The number of new Coronavirus infections in the UK hit a near two-month high Friday as British regulators authorised the use of the single-dose vaccine from Johnson & Johnson.
The latest authorisation, which takes the number of vaccines in the UK's armoury to four, comes amid growing speculation that the new variant of the virus first identified in India may prompt the British government to delay its next planned easing of lockdown restrictions in England.
Government figures showed that another 4,182 new confirmed cases were reported across the UK, the highest daily figure since April 1. The cases bring the total number of confirmed infections reported over the past seven days to 20,765, a 24% increase from the previous week. The rise prompted scientists to say the UK is now in the midst of a third wave of the pandemic.

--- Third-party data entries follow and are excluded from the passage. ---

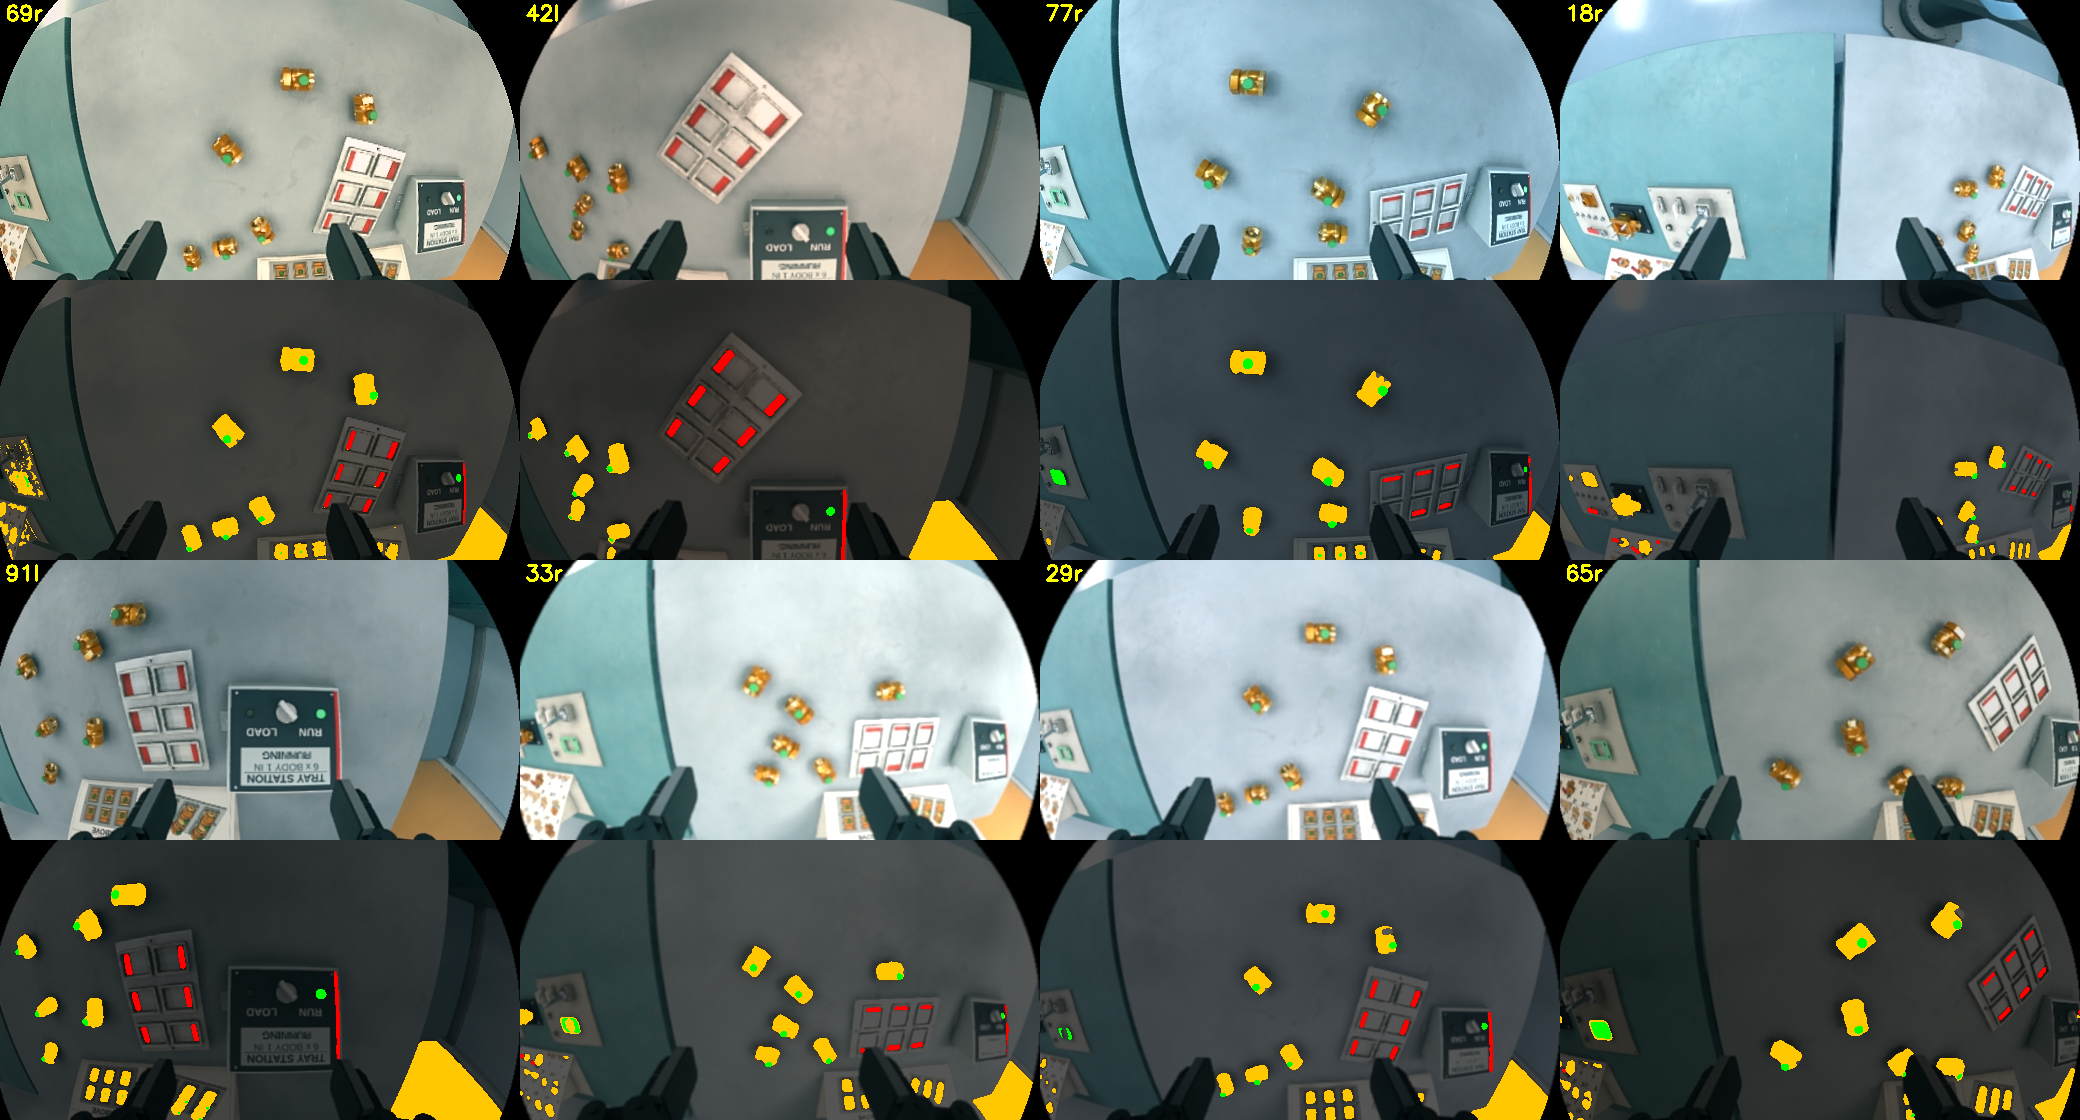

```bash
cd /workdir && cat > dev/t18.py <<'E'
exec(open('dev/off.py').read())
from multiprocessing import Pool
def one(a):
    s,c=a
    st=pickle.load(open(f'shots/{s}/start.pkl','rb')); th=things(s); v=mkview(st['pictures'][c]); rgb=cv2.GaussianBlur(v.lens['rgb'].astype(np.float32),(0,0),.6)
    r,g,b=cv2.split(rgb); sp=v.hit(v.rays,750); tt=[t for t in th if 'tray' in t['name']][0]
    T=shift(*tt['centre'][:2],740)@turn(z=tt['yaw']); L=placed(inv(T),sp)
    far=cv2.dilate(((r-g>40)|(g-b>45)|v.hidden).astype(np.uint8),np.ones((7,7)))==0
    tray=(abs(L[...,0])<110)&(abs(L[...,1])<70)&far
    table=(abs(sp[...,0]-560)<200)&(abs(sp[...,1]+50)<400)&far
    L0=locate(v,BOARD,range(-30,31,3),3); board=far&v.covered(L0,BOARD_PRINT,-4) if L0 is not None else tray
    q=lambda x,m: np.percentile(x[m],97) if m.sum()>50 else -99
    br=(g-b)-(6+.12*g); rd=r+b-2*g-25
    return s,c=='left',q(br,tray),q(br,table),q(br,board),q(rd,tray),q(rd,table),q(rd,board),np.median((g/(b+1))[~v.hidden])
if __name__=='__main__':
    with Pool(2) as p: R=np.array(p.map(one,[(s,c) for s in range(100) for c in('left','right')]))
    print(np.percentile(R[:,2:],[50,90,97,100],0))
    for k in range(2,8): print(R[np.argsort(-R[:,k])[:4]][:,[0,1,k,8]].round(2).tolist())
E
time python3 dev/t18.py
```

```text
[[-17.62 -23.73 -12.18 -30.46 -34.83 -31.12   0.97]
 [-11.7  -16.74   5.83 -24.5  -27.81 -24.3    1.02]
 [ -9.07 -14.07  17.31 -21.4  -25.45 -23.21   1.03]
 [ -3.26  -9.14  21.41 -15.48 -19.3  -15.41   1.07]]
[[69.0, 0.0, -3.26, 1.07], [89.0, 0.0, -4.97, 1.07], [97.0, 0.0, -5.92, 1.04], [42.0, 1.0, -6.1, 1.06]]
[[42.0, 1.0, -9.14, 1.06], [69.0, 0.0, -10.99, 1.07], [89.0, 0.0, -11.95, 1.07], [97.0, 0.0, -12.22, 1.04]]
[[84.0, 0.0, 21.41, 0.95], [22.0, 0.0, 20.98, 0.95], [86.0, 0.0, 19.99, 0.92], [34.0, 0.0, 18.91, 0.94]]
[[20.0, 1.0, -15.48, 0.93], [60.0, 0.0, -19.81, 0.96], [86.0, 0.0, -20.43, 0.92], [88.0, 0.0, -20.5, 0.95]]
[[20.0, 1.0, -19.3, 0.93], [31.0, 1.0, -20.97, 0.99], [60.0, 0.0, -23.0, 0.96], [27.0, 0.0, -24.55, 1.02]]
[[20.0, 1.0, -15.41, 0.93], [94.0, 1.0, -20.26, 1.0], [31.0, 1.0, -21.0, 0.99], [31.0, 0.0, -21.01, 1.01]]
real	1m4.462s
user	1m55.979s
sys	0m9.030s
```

The number of cases remains well below the daily high of nearly 70,000 recorded in mid-January, during the peak of the second wave, but but the upward trend has raised questions about the UK government's plan to lift all remaining social restrictions on June 21. The government, which has lifted restrictions in stages and allowed pubs and restaurants to resume indoor service last week, has said it will make a decision on the next planned easing on June 14.
The variant identified in India is believed to be responsible for up to 75% of new cases in the UK and more transmissible than the previously dominant strain of the virus.
Critics argue that the Conservative government is to blame for the variant's seeding in the UK. They say officials acted too slowly to impose the strictest quarantine requirements on everyone arriving from India, which is in the midst of a catastrophic resurgence of the virus.
Many scientists say the increase in cases is no surprise but that the rapid rollout of vaccines will provide a firewall in a country that has seen Europe's highest virus-related death toll at more than 127,500. While the most vulnerable people should have vaccine protection, there are worries the virus could spread widely among younger adults.
As of Friday, 58% of the British population has received at least one vaccine dose and around 35% have gotten two shots. The UK vaccination programme started with the oldest age groups and aims to have offered a jab to all adults by the end of July.
It seems almost certain that we will face a third episode of rising COVID-19 infections," said James Naismith, a professor of structural biology at the University of Oxford. It seems likely that the Indian variant will mostly confine itself to the unvaccinated younger population. It is much less likely to cause serious disease in this group. However, less likely is not the same as zero. With large enough numbers of infections, appreciable numbers will get seriously ill.